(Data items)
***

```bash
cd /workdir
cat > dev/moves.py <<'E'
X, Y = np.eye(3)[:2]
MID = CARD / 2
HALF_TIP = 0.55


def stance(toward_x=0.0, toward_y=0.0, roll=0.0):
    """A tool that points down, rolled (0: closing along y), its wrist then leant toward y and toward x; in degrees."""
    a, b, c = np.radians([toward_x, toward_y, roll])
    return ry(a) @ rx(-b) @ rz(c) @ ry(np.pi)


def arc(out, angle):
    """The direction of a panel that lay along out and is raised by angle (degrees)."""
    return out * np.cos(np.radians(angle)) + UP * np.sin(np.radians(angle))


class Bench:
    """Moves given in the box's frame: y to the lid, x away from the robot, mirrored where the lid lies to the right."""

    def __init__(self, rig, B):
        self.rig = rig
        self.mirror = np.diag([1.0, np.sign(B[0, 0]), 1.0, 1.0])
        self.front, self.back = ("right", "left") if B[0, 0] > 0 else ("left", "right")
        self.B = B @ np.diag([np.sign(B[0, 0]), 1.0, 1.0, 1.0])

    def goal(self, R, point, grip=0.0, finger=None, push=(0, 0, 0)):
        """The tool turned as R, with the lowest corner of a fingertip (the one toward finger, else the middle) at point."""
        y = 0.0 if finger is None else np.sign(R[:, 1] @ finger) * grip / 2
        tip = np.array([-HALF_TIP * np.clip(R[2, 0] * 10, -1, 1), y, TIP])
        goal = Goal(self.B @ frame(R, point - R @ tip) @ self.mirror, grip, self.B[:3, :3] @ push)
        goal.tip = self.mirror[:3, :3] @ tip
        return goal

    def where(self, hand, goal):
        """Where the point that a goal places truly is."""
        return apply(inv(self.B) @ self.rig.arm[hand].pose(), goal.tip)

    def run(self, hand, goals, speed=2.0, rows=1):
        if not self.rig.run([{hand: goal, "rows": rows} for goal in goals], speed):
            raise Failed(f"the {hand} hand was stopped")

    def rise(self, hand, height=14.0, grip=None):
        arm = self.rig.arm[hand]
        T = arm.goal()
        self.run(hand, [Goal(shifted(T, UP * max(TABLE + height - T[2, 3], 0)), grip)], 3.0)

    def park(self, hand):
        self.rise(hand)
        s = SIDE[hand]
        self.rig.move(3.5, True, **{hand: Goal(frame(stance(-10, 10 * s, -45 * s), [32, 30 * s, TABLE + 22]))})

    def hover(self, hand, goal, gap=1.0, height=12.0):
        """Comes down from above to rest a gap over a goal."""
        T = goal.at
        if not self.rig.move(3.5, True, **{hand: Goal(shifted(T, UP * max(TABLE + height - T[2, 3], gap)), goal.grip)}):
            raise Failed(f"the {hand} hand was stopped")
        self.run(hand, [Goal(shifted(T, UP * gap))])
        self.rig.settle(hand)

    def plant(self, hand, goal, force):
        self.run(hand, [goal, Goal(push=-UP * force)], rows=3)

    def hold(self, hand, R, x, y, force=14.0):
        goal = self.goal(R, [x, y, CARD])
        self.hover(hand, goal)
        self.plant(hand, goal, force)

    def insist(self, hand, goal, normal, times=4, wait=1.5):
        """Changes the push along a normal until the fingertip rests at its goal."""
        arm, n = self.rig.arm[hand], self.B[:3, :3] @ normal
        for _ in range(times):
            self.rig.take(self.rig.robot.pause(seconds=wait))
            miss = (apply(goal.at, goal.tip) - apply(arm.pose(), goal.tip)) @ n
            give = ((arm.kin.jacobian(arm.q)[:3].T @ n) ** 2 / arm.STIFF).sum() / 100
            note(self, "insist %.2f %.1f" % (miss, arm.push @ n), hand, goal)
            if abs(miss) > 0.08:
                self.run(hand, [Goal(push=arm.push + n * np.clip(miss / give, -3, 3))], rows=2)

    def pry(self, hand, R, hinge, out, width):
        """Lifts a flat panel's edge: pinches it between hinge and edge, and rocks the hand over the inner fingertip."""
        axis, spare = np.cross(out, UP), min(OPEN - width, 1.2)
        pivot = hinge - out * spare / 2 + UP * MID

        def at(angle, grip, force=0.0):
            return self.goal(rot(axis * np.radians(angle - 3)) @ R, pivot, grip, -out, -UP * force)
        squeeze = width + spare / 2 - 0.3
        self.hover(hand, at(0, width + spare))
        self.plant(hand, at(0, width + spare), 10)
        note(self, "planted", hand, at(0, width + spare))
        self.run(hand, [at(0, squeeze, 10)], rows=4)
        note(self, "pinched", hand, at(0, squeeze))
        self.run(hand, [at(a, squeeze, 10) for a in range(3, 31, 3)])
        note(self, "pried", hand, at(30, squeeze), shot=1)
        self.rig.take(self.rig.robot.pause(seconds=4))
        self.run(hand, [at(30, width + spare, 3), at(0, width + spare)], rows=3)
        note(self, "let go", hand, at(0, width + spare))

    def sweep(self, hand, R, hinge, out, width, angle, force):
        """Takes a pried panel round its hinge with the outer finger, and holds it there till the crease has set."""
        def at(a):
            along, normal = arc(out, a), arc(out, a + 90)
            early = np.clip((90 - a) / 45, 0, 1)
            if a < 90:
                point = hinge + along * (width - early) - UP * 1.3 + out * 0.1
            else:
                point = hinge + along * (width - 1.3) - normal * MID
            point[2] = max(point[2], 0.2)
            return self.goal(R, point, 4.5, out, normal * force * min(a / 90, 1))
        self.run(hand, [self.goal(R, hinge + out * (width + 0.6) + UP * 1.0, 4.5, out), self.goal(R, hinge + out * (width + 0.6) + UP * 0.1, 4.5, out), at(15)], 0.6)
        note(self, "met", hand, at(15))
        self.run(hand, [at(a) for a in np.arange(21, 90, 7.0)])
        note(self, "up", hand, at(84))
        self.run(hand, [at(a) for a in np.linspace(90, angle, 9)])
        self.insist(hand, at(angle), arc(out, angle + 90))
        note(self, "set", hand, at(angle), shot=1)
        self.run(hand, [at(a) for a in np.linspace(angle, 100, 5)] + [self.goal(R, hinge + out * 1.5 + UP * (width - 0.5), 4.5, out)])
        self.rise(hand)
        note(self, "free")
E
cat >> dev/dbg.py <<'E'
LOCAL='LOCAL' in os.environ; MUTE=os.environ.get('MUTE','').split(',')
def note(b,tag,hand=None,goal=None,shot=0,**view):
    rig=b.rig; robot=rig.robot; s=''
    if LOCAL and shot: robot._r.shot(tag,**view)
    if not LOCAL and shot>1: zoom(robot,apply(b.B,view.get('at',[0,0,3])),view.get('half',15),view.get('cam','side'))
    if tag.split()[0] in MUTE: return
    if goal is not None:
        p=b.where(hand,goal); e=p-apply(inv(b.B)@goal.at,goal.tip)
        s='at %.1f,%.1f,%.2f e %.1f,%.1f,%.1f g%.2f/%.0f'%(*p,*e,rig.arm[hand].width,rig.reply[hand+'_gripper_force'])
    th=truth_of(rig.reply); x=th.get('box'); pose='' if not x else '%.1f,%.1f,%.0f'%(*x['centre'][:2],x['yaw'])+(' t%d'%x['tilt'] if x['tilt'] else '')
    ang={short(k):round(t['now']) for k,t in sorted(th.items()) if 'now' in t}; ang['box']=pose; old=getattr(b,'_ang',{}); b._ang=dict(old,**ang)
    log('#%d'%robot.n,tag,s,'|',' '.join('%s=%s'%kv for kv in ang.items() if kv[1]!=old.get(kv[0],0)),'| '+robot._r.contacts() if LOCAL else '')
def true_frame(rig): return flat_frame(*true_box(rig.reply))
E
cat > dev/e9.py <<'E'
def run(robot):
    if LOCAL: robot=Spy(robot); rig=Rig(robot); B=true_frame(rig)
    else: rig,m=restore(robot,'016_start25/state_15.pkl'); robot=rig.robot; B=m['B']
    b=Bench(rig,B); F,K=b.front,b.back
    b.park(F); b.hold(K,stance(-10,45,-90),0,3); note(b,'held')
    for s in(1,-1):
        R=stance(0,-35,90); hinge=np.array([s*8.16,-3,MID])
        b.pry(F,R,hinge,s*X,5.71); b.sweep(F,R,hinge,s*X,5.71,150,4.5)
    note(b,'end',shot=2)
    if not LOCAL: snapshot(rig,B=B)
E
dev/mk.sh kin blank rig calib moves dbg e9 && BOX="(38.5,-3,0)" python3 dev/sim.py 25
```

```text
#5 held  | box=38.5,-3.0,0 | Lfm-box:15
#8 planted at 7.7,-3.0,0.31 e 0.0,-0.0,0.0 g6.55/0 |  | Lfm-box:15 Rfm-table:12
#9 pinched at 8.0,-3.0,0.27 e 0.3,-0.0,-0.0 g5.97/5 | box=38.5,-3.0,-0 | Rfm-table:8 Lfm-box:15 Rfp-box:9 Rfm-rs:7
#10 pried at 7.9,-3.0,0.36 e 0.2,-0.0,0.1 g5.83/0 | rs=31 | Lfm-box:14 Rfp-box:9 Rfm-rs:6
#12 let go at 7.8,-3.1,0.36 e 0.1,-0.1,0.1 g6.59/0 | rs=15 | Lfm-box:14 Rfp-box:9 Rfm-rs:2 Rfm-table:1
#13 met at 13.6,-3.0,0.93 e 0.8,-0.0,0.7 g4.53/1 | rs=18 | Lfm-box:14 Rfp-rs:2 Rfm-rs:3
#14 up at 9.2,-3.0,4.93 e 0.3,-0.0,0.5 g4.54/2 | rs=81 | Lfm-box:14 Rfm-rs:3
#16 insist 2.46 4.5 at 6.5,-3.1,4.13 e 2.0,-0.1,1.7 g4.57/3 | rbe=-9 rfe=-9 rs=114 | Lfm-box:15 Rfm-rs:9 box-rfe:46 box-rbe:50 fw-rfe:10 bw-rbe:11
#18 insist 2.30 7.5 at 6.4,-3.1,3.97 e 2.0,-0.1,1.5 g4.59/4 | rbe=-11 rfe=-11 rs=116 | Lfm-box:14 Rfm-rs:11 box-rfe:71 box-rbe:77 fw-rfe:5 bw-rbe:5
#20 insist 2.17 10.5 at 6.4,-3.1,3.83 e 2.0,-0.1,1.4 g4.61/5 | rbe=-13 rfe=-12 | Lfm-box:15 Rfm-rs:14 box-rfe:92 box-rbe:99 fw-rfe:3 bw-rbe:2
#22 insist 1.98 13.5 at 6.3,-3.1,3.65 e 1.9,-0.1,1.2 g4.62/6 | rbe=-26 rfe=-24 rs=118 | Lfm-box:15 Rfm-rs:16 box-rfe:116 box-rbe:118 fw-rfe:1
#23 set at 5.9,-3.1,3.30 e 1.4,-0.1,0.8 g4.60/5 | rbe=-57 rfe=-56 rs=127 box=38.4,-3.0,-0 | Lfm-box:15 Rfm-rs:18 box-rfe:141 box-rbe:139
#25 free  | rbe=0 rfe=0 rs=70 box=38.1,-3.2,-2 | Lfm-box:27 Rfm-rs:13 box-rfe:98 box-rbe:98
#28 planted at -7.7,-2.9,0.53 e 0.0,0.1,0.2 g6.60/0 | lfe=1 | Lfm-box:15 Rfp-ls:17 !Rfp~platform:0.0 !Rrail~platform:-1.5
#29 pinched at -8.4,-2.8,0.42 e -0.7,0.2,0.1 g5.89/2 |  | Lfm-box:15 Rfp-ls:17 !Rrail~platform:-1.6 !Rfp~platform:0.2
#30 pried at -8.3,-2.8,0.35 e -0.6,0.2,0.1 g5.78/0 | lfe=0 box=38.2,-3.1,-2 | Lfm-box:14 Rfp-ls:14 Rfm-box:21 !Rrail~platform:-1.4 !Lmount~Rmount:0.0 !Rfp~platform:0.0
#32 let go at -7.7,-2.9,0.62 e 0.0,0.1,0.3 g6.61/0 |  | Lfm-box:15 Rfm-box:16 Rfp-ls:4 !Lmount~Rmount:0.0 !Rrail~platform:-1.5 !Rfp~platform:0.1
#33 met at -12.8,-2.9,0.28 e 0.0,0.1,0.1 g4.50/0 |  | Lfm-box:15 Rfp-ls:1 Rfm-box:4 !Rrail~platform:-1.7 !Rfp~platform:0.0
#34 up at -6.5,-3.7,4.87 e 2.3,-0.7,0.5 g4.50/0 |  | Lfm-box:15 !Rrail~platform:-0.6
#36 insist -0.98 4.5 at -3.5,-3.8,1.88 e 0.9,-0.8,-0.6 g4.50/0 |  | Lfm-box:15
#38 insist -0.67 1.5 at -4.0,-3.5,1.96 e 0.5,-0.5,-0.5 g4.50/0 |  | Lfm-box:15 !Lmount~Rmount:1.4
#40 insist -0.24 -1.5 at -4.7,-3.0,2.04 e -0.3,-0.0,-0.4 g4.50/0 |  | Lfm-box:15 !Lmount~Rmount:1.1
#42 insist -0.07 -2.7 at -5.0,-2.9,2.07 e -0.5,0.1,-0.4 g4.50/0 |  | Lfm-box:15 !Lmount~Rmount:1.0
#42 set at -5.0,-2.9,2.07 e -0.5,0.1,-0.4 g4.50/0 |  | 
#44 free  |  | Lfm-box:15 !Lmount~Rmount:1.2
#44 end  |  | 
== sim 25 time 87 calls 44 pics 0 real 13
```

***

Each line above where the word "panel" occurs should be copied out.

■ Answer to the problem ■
    """The direction of a panel that lay along out and is raised by angle (degrees)."""
        """Lifts a flat panel's edge: pinches it between hinge and edge, and rocks the hand over the inner fingertip."""
        """Takes a pried panel round its hinge with the outer finger, and holds it there till the crease has set."""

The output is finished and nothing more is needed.